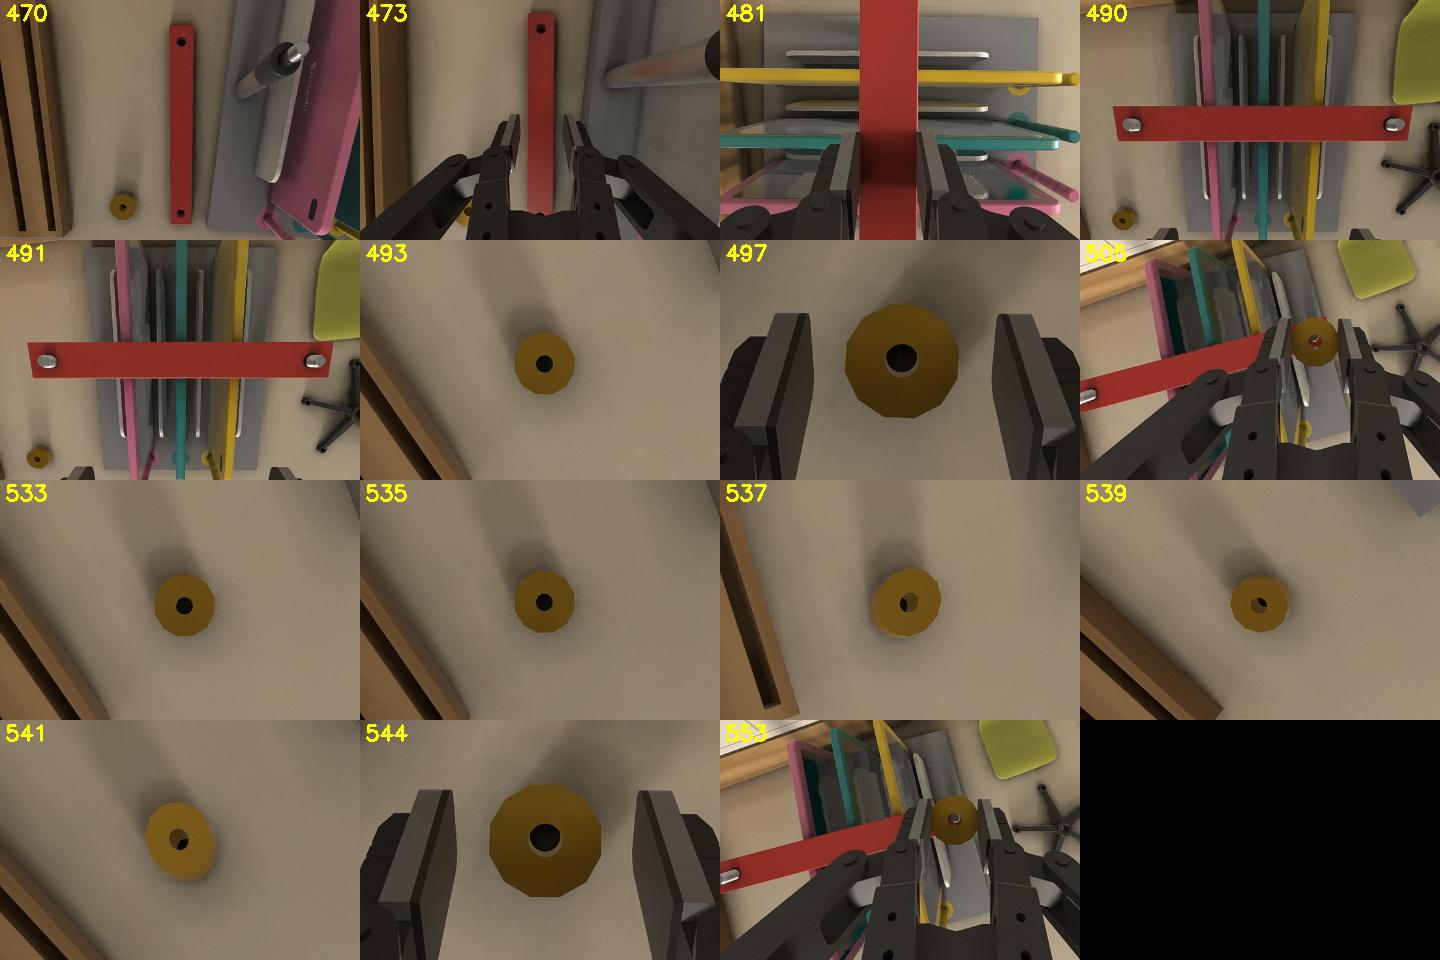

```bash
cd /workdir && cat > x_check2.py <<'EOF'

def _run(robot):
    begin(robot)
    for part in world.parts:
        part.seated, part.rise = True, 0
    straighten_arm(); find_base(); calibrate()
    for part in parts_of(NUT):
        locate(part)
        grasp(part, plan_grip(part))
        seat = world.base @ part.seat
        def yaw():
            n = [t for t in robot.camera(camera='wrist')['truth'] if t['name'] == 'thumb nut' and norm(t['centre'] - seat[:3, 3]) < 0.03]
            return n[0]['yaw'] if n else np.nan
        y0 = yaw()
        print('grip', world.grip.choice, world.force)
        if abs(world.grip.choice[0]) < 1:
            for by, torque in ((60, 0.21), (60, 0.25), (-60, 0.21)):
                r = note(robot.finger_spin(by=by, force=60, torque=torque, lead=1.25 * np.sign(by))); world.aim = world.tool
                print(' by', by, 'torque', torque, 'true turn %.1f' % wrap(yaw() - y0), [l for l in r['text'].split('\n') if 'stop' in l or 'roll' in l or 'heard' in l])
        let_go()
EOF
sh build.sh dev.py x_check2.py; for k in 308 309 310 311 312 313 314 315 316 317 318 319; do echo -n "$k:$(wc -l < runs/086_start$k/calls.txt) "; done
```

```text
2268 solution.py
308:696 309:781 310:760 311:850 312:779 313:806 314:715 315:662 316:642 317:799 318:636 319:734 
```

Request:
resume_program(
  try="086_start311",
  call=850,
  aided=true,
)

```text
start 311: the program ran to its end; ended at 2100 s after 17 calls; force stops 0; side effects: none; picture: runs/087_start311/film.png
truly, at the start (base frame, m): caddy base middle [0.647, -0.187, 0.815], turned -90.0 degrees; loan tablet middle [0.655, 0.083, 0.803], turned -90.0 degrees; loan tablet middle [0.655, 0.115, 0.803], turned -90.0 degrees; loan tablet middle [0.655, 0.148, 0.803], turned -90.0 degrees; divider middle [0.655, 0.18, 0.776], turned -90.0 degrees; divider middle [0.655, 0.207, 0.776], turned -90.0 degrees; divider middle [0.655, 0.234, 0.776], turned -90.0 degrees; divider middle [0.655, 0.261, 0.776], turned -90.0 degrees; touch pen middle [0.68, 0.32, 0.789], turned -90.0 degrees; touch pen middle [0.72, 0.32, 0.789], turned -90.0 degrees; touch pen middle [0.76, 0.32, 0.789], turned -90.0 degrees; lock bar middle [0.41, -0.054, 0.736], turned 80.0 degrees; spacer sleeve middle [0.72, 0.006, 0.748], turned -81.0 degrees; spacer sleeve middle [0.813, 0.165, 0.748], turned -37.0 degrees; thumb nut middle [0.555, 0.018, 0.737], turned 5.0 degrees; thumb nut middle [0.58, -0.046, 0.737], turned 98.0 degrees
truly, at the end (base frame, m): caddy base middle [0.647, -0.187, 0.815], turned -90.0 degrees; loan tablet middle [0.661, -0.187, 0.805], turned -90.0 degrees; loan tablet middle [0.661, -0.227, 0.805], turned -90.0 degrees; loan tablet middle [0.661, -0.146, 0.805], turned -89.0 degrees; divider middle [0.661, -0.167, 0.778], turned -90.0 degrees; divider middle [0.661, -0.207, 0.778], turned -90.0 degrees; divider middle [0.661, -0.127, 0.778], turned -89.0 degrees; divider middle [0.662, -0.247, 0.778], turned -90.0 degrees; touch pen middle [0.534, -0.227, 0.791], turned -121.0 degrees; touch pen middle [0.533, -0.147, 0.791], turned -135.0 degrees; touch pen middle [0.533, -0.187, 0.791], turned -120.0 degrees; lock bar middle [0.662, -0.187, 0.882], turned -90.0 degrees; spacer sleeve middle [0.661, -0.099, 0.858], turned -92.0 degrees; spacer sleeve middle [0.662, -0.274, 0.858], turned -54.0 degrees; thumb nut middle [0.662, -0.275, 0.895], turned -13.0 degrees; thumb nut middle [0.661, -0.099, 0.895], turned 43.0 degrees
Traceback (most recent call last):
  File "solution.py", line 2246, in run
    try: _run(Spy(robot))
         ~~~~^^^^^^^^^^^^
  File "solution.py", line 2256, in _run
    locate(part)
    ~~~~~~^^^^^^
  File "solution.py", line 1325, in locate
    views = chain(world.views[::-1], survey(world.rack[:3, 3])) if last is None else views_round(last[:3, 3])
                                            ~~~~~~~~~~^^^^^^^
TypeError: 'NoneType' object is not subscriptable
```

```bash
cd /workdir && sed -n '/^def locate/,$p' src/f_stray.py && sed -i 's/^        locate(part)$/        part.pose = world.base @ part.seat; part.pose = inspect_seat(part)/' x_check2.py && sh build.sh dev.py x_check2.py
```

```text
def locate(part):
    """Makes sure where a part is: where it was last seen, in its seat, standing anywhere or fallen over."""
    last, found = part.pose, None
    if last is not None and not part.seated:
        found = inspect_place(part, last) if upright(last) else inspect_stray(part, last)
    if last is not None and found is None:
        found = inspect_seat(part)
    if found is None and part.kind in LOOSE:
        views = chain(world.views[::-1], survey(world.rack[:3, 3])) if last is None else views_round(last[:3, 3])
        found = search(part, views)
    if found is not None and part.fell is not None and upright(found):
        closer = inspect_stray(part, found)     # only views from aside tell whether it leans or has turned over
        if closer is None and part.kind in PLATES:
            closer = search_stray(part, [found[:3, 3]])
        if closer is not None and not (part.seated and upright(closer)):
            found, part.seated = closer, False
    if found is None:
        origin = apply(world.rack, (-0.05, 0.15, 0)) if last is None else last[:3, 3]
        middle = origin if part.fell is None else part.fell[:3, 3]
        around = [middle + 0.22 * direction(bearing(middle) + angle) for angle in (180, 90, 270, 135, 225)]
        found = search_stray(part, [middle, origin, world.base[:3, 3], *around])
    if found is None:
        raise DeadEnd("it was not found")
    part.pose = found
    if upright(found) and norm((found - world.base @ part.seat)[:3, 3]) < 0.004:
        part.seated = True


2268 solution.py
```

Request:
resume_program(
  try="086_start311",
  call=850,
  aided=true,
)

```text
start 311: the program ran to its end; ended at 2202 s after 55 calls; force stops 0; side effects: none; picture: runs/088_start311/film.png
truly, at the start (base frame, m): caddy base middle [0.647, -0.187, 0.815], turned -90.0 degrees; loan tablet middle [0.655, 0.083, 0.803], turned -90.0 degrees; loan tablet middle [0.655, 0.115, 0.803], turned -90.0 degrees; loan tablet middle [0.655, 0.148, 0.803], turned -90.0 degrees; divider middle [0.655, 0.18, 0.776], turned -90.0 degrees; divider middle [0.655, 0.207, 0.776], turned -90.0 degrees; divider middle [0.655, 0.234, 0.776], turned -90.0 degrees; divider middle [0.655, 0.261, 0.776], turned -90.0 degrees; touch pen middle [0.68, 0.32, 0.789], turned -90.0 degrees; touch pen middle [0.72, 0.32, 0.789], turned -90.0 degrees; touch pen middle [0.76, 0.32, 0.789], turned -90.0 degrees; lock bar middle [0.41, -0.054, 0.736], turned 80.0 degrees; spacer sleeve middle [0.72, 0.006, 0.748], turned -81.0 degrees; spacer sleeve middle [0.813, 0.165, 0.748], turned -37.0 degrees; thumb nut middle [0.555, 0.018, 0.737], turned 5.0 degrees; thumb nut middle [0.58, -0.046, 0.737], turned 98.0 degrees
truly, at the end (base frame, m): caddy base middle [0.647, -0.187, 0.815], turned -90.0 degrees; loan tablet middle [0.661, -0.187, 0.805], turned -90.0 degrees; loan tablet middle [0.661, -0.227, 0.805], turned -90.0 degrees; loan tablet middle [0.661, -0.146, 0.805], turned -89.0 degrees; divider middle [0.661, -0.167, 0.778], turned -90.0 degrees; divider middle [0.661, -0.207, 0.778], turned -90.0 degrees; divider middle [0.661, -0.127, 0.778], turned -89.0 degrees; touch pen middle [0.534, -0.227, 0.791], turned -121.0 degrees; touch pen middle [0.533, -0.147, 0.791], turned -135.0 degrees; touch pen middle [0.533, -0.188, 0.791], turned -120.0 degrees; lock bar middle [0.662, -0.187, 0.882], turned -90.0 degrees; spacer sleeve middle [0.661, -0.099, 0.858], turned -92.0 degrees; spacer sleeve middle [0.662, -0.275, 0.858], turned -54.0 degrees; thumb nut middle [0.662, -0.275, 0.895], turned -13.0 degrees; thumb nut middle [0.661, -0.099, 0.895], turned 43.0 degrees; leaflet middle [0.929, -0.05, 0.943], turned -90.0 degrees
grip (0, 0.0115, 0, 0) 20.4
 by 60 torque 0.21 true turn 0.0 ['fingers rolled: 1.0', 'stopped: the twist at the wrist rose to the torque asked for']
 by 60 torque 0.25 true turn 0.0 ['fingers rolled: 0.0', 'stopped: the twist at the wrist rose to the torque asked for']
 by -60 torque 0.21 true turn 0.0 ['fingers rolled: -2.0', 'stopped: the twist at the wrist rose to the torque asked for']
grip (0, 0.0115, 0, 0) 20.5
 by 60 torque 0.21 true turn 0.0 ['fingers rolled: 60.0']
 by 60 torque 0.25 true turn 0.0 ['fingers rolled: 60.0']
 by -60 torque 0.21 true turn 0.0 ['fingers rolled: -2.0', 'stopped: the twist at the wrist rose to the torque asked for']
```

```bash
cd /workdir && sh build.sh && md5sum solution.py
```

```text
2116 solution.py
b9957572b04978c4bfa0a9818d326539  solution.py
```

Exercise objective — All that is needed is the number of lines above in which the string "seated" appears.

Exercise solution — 5